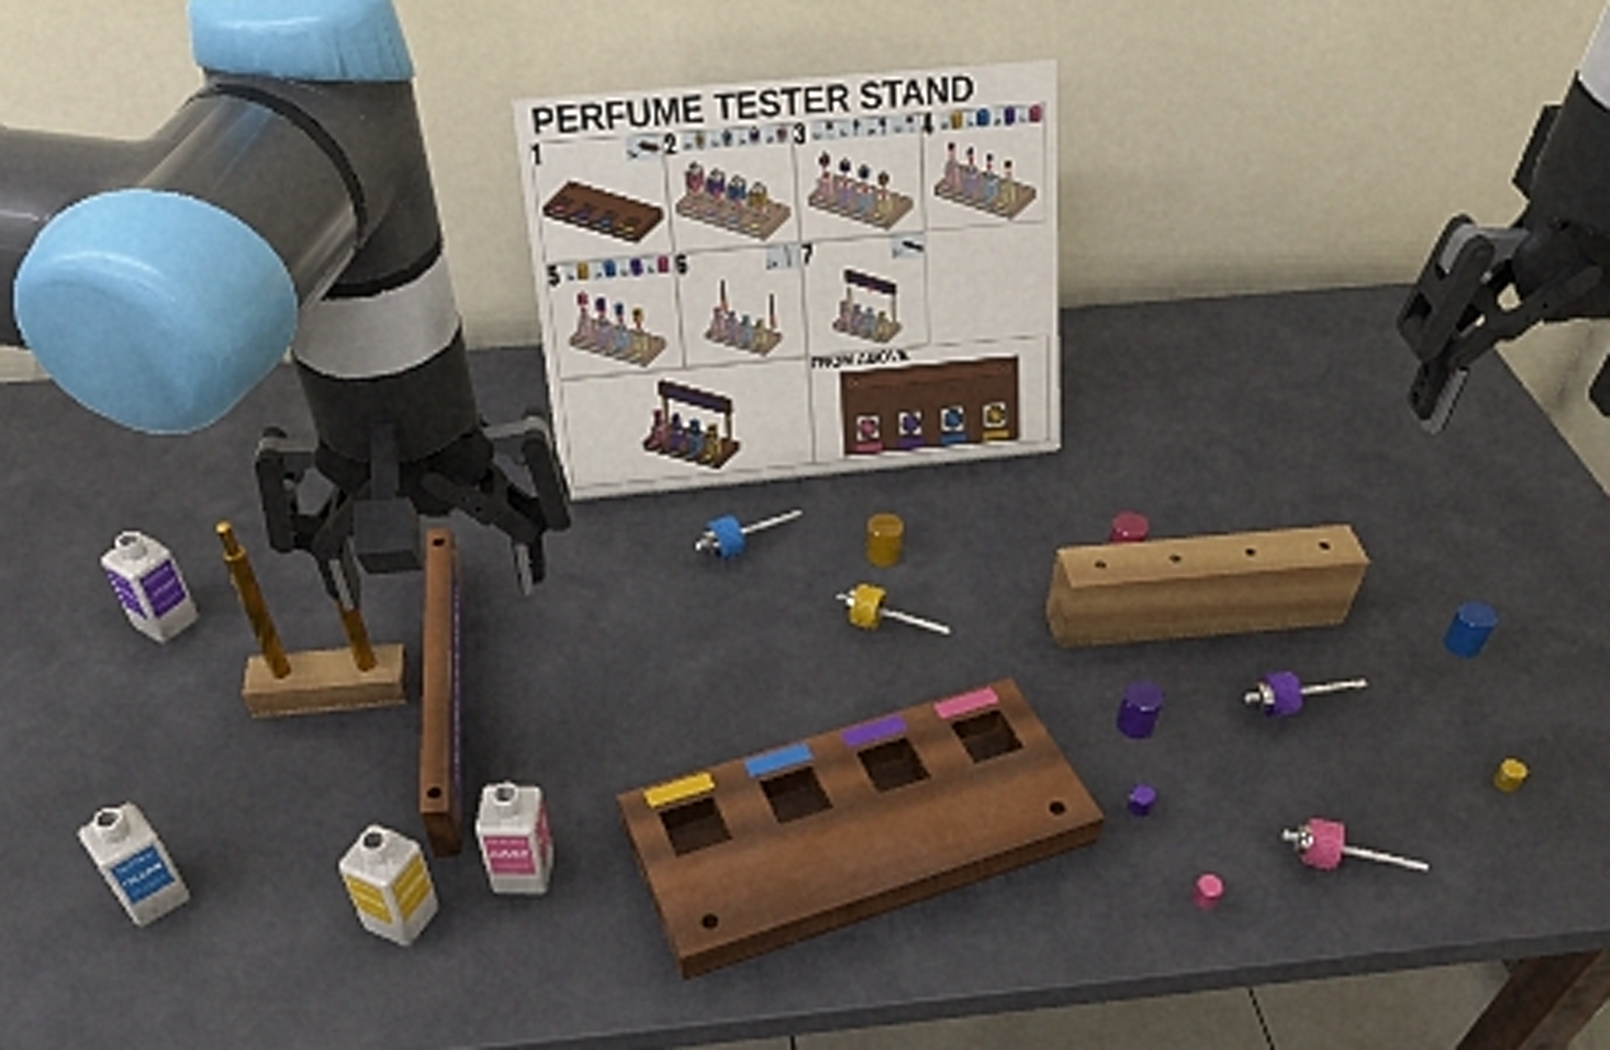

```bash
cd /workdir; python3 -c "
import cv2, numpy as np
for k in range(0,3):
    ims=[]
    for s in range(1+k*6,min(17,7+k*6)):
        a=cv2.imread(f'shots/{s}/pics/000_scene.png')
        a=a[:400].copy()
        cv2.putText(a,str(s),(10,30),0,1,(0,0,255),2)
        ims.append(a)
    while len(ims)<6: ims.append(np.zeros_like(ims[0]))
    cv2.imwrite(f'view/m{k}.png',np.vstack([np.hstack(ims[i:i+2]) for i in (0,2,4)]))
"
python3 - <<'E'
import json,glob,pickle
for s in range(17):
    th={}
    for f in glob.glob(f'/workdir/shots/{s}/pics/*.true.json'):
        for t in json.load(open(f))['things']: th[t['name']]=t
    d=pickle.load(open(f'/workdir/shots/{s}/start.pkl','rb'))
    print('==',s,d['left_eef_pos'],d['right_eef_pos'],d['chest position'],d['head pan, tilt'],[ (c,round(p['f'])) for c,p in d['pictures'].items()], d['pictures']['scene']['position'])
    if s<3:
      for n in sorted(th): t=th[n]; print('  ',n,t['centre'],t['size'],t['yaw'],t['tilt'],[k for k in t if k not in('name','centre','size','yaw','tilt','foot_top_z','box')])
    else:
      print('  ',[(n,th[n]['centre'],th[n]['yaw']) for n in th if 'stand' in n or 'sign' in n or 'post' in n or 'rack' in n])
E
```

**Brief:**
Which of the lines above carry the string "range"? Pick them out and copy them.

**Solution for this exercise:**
for k in range(0,3):
    for s in range(1+k*6,min(17,7+k*6)):
for s in range(17):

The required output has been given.